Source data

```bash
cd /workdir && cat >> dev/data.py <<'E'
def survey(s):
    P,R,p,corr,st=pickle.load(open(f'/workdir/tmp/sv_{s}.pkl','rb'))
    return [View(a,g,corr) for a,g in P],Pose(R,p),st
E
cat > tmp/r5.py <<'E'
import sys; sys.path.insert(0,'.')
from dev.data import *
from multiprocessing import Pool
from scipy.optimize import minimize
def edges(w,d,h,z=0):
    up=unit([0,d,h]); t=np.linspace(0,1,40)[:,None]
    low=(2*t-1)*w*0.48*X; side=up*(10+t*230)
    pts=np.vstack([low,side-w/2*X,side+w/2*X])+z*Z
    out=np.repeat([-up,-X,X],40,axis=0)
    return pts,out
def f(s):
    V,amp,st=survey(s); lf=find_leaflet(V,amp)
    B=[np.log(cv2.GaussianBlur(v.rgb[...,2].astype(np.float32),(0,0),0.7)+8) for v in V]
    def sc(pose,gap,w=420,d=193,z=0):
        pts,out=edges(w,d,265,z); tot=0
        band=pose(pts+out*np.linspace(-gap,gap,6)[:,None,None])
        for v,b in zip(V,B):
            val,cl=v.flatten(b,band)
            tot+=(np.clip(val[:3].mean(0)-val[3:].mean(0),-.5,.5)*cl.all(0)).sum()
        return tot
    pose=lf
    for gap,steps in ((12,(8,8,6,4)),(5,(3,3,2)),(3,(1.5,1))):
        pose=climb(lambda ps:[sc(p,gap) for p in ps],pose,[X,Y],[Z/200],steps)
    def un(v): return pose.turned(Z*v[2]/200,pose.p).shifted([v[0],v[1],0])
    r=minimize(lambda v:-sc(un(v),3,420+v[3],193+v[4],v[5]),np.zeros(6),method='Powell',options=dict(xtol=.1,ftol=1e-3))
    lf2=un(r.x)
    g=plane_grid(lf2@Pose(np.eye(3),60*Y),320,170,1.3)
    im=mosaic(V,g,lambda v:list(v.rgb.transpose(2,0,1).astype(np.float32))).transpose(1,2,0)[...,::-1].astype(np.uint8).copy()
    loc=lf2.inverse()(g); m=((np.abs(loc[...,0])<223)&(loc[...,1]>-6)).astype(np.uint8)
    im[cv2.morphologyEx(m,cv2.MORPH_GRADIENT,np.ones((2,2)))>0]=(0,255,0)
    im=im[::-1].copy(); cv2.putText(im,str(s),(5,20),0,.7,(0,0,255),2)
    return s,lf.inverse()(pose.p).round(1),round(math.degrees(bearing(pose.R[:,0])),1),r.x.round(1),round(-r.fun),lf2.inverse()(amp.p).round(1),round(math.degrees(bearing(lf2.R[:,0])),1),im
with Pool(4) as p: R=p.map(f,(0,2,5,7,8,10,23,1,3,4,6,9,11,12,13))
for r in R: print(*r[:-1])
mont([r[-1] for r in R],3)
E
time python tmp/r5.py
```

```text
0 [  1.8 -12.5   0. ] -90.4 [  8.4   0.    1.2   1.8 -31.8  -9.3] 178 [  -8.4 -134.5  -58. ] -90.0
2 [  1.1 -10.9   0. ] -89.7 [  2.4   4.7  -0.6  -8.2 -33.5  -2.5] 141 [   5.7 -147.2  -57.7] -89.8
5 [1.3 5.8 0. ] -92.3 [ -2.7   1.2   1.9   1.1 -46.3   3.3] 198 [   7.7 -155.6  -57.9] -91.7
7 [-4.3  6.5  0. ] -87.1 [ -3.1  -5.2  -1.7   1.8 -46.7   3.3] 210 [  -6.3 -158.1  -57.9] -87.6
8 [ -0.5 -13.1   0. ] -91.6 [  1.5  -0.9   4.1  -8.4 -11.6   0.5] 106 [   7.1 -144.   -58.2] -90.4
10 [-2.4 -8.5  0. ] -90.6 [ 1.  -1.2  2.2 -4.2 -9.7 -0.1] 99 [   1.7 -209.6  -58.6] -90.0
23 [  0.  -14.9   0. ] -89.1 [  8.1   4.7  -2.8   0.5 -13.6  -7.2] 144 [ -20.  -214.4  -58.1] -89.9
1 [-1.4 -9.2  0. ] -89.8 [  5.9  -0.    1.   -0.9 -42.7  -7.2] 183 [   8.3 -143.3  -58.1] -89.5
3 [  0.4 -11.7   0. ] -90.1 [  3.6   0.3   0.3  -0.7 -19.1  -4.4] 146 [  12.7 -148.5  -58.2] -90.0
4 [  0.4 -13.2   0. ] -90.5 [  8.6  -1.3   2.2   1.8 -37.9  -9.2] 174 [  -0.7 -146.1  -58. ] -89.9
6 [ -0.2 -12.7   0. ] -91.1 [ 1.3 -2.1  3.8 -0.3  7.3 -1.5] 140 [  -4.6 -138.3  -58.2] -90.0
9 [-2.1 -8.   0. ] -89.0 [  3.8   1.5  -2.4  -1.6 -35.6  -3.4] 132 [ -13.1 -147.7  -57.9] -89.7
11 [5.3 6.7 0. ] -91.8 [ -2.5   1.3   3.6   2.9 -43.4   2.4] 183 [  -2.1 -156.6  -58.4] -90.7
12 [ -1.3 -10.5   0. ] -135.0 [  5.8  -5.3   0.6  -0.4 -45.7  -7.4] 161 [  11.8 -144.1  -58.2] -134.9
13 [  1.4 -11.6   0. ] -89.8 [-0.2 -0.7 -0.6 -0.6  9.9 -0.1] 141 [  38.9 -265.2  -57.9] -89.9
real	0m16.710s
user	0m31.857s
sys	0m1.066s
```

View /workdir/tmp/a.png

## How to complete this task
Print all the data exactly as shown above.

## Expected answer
```bash
cd /workdir && cat >> dev/data.py <<'E'
def survey(s):
    P,R,p,corr,st=pickle.load(open(f'/workdir/tmp/sv_{s}.pkl','rb'))
    return [View(a,g,corr) for a,g in P],Pose(R,p),st
E
cat > tmp/r5.py <<'E'
import sys; sys.path.insert(0,'.')
from dev.data import *
from multiprocessing import Pool
from scipy.optimize import minimize
def edges(w,d,h,z=0):
    up=unit([0,d,h]); t=np.linspace(0,1,40)[:,None]
    low=(2*t-1)*w*0.48*X; side=up*(10+t*230)
    pts=np.vstack([low,side-w/2*X,side+w/2*X])+z*Z
    out=np.repeat([-up,-X,X],40,axis=0)
    return pts,out
def f(s):
    V,amp,st=survey(s); lf=find_leaflet(V,amp)
    B=[np.log(cv2.GaussianBlur(v.rgb[...,2].astype(np.float32),(0,0),0.7)+8) for v in V]
    def sc(pose,gap,w=420,d=193,z=0):
        pts,out=edges(w,d,265,z); tot=0
        band=pose(pts+out*np.linspace(-gap,gap,6)[:,None,None])
        for v,b in zip(V,B):
            val,cl=v.flatten(b,band)
            tot+=(np.clip(val[:3].mean(0)-val[3:].mean(0),-.5,.5)*cl.all(0)).sum()
        return tot
    pose=lf
    for gap,steps in ((12,(8,8,6,4)),(5,(3,3,2)),(3,(1.5,1))):
        pose=climb(lambda ps:[sc(p,gap) for p in ps],pose,[X,Y],[Z/200],steps)
    def un(v): return pose.turned(Z*v[2]/200,pose.p).shifted([v[0],v[1],0])
    r=minimize(lambda v:-sc(un(v),3,420+v[3],193+v[4],v[5]),np.zeros(6),method='Powell',options=dict(xtol=.1,ftol=1e-3))
    lf2=un(r.x)
    g=plane_grid(lf2@Pose(np.eye(3),60*Y),320,170,1.3)
    im=mosaic(V,g,lambda v:list(v.rgb.transpose(2,0,1).astype(np.float32))).transpose(1,2,0)[...,::-1].astype(np.uint8).copy()
    loc=lf2.inverse()(g); m=((np.abs(loc[...,0])<223)&(loc[...,1]>-6)).astype(np.uint8)
    im[cv2.morphologyEx(m,cv2.MORPH_GRADIENT,np.ones((2,2)))>0]=(0,255,0)
    im=im[::-1].copy(); cv2.putText(im,str(s),(5,20),0,.7,(0,0,255),2)
    return s,lf.inverse()(pose.p).round(1),round(math.degrees(bearing(pose.R[:,0])),1),r.x.round(1),round(-r.fun),lf2.inverse()(amp.p).round(1),round(math.degrees(bearing(lf2.R[:,0])),1),im
with Pool(4) as p: R=p.map(f,(0,2,5,7,8,10,23,1,3,4,6,9,11,12,13))
for r in R: print(*r[:-1])
mont([r[-1] for r in R],3)
E
time python tmp/r5.py
```

```text
0 [  1.8 -12.5   0. ] -90.4 [  8.4   0.    1.2   1.8 -31.8  -9.3] 178 [  -8.4 -134.5  -58. ] -90.0
2 [  1.1 -10.9   0. ] -89.7 [  2.4   4.7  -0.6  -8.2 -33.5  -2.5] 141 [   5.7 -147.2  -57.7] -89.8
5 [1.3 5.8 0. ] -92.3 [ -2.7   1.2   1.9   1.1 -46.3   3.3] 198 [   7.7 -155.6  -57.9] -91.7
7 [-4.3  6.5  0. ] -87.1 [ -3.1  -5.2  -1.7   1.8 -46.7   3.3] 210 [  -6.3 -158.1  -57.9] -87.6
8 [ -0.5 -13.1   0. ] -91.6 [  1.5  -0.9   4.1  -8.4 -11.6   0.5] 106 [   7.1 -144.   -58.2] -90.4
10 [-2.4 -8.5  0. ] -90.6 [ 1.  -1.2  2.2 -4.2 -9.7 -0.1] 99 [   1.7 -209.6  -58.6] -90.0
23 [  0.  -14.9   0. ] -89.1 [  8.1   4.7  -2.8   0.5 -13.6  -7.2] 144 [ -20.  -214.4  -58.1] -89.9
1 [-1.4 -9.2  0. ] -89.8 [  5.9  -0.    1.   -0.9 -42.7  -7.2] 183 [   8.3 -143.3  -58.1] -89.5
3 [  0.4 -11.7   0. ] -90.1 [  3.6   0.3   0.3  -0.7 -19.1  -4.4] 146 [  12.7 -148.5  -58.2] -90.0
4 [  0.4 -13.2   0. ] -90.5 [  8.6  -1.3   2.2   1.8 -37.9  -9.2] 174 [  -0.7 -146.1  -58. ] -89.9
6 [ -0.2 -12.7   0. ] -91.1 [ 1.3 -2.1  3.8 -0.3  7.3 -1.5] 140 [  -4.6 -138.3  -58.2] -90.0
9 [-2.1 -8.   0. ] -89.0 [  3.8   1.5  -2.4  -1.6 -35.6  -3.4] 132 [ -13.1 -147.7  -57.9] -89.7
11 [5.3 6.7 0. ] -91.8 [ -2.5   1.3   3.6   2.9 -43.4   2.4] 183 [  -2.1 -156.6  -58.4] -90.7
12 [ -1.3 -10.5   0. ] -135.0 [  5.8  -5.3   0.6  -0.4 -45.7  -7.4] 161 [  11.8 -144.1  -58.2] -134.9
13 [  1.4 -11.6   0. ] -89.8 [-0.2 -0.7 -0.6 -0.6  9.9 -0.1] 141 [  38.9 -265.2  -57.9] -89.9
real	0m16.710s
user	0m31.857s
sys	0m1.066s
```

View /workdir/tmp/a.png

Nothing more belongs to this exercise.